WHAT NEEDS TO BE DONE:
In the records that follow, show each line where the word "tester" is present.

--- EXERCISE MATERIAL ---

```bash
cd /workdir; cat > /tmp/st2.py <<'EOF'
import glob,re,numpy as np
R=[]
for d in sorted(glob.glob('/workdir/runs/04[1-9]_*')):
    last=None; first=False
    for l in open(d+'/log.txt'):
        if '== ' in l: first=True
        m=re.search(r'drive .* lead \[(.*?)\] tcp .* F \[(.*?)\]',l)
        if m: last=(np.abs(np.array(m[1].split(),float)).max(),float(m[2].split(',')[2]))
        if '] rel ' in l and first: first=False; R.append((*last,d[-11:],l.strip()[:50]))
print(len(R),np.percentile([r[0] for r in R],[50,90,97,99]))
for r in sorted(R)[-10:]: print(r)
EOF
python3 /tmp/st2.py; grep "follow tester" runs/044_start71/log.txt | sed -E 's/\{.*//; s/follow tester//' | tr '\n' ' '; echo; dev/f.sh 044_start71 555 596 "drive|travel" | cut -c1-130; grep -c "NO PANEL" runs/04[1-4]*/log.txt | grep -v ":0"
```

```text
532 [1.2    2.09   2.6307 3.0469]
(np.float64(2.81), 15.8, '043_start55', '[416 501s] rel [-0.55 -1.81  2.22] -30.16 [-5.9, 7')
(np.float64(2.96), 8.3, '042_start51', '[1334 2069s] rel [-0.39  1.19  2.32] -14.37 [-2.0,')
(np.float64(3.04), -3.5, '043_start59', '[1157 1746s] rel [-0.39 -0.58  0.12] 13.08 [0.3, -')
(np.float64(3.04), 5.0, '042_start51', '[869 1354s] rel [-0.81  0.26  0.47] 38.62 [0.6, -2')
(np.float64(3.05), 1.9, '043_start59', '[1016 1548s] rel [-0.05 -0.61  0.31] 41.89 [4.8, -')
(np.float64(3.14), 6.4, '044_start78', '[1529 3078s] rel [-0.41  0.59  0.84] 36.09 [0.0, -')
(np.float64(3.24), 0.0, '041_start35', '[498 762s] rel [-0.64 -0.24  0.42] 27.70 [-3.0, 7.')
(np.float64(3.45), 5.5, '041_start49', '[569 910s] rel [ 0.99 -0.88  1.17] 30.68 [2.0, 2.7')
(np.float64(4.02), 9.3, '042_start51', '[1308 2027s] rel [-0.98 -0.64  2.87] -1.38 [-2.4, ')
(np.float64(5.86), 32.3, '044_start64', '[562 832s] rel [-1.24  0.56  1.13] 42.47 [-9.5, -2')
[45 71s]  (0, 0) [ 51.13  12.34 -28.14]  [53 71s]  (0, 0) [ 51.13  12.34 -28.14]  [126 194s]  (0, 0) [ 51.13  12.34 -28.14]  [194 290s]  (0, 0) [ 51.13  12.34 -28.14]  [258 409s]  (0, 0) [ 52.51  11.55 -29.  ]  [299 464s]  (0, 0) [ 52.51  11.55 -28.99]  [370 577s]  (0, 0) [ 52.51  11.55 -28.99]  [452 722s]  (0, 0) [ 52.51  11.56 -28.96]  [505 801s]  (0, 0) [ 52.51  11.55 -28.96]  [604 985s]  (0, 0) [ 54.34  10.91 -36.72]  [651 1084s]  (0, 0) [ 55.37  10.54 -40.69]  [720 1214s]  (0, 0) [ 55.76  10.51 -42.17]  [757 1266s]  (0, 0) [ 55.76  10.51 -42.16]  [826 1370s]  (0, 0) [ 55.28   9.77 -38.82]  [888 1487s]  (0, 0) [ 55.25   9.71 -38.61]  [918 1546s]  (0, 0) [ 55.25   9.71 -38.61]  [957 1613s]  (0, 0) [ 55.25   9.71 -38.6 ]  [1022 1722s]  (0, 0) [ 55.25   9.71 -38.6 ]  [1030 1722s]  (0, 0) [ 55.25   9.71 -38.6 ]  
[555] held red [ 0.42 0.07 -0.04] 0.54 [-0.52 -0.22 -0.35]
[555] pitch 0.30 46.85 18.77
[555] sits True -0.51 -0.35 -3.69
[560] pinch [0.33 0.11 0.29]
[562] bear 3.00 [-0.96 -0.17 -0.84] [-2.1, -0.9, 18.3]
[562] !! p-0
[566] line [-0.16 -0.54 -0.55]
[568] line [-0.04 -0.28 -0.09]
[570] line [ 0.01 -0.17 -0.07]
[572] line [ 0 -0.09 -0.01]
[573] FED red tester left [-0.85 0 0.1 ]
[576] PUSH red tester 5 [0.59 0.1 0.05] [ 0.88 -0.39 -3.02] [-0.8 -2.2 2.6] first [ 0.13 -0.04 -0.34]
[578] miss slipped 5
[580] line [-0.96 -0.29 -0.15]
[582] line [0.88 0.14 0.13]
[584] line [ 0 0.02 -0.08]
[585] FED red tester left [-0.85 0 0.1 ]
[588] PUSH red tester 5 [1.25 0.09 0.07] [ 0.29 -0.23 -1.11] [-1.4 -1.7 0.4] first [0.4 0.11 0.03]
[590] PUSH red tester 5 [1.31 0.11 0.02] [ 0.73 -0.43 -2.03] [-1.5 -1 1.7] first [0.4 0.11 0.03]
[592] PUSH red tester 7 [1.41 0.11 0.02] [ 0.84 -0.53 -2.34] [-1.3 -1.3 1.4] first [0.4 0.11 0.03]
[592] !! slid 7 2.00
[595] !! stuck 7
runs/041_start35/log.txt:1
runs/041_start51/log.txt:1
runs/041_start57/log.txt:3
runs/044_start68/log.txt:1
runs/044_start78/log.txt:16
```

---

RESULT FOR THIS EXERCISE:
python3 /tmp/st2.py; grep "follow tester" runs/044_start71/log.txt | sed -E 's/\{.*//; s/follow tester//' | tr '\n' ' '; echo; dev/f.sh 044_start71 555 596 "drive|travel" | cut -c1-130; grep -c "NO PANEL" runs/04[1-4]*/log.txt | grep -v ":0"
[573] FED red tester left [-0.85 0 0.1 ]
[576] PUSH red tester 5 [0.59 0.1 0.05] [ 0.88 -0.39 -3.02] [-0.8 -2.2 2.6] first [ 0.13 -0.04 -0.34]
[585] FED red tester left [-0.85 0 0.1 ]
[588] PUSH red tester 5 [1.25 0.09 0.07] [ 0.29 -0.23 -1.11] [-1.4 -1.7 0.4] first [0.4 0.11 0.03]
[590] PUSH red tester 5 [1.31 0.11 0.02] [ 0.73 -0.43 -2.03] [-1.5 -1 1.7] first [0.4 0.11 0.03]
[592] PUSH red tester 7 [1.41 0.11 0.02] [ 0.84 -0.53 -2.34] [-1.3 -1.3 1.4] first [0.4 0.11 0.03]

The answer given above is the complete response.